O juiz Campelo afirmou que
“a interrupção do curso do rio
Xingu afetará a viabilidade de locomoção
no mesmo, diminuirá a oferta de peixes
– principal fonte alimentar das comunidades
indígenas – facilitará a proliferação
de doenças, mudará o regime
de vazões e a qualidade da água,
reduzindo a fertilidade natural das várzeas
e aumentando a erosão das margens”.
E acrescentou que, no caso, “não estão
em salvaguarda apenas o meio ambiente e direitos
de comunidades indígenas, mas também
questões que refletem na sociedade,
na economia e na cultura das populações
envolvidas e principalmente das gerações
futuras, que merecem receber um meio ambiente
ecologicamente equilibrado de seus antepassados”.
“Essa é uma vitória
para a Amazônia, para o rio Xingu e
para o seu povo, que desde a década
de 80 vem lutando contra a instalação
de usinas hidrelétricas na região”,
afirmou Carlo Rittl, coordenador da campanha
de Clima do Greenpeace. “Belo Monte, além
de inundar mais de 40.000 hectares de florestas,
afetar diretamente diversos povos indígenas,
modificar profundamente a dinâmica do
rio Xingu e emitir imensas quantidades de
gases de efeito estufa, não iria gerar
energia para beneficiar as populações
locais.
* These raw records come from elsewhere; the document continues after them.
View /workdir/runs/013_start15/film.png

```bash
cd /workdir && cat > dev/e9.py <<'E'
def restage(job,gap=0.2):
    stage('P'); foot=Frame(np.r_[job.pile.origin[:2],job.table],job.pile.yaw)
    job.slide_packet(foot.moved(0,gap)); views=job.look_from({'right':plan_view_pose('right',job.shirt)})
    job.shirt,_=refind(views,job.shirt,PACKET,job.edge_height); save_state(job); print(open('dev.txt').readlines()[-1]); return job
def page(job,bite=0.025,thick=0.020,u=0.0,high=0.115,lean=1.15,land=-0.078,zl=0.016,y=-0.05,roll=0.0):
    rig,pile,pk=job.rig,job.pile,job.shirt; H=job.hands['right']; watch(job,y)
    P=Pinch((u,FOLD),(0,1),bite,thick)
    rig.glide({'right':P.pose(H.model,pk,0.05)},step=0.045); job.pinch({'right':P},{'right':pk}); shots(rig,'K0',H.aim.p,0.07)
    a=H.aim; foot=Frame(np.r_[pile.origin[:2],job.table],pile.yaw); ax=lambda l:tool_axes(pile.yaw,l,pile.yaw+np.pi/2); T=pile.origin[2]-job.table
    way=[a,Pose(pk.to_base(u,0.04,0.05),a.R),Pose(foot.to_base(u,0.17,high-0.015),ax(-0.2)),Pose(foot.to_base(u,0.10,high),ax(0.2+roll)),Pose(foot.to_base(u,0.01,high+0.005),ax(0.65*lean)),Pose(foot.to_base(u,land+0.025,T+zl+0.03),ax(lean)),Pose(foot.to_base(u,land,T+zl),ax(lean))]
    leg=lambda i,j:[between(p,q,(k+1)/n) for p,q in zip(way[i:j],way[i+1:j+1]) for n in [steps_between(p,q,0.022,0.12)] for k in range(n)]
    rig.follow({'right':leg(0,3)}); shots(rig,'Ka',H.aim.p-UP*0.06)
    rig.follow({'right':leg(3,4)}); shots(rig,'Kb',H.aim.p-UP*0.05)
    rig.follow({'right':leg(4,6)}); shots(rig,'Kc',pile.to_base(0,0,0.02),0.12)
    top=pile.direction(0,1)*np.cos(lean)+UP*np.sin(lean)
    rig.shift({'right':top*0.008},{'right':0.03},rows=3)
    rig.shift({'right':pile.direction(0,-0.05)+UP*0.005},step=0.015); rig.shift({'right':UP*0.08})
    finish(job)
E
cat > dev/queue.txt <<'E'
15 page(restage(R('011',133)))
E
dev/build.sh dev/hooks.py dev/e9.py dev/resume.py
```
Sua energia teria como destino principal
a indústria de mineração,
que também provoca imensos danos à
floresta e aos rios. Seria um completo absurdo.”
Para os procuradores da
República que entraram com a ação,
a pressa das autoridades para aprovar o empreendimento
é incompreensível. “Não
conseguimos compreender por que as autoridades
correm com essa obra, atropelando as exigências
legais”, disse o procurador Felício
Pontes. “Por que tanta urgência? Se
o projeto for realmente bom e importante para
o país, qual o problema em debatê-lo
com as comunidades afetadas?”, questionou.
Até mesmo a capacidade
de produção de energia da usina
é colocada em xeque em alguns estudos
(1). Segundo a Eletronorte, o potencial energético
da hidrelétrica seria de 11.182 megawatts,
mas estudos indicam que, em função
da vazão dos rios nos meses do verão
amazônico, somente poderiam ser gerados
1.356 megawatts.
Para o Greenpeace, a geração
de energia na Amazônia deve estar baseada
em soluções locais, sustentáveis.
“Deve-se aproveitar o imenso potencial de
energia solar”, afirmou Rittl. “Em casos específicos,
pode-se pensar na geração a
partir de pequenas centrais hidrelétricas
sem barramento de rios. Além disso,
deve-se aproveitar resíduos de biomassa
produzidas de forma sustentável, como
de castanha, de coco de babaçu etc.,
além das diversas espécies de
plantas oleaginosas. A destruição
da floresta e de seus rios para gerar energia
não é alternativa sustentável.”
NOTA:
(1) Estudos compilados
no livro “Tenotã-mo: alerta sobre as
conseqüências dos projetos hidrelétricos
no rio Xingu”, organizado pelo pesquisador
da Universidade de Campinas (Unicamp) Oswaldo
Sewá e lançado em 2005.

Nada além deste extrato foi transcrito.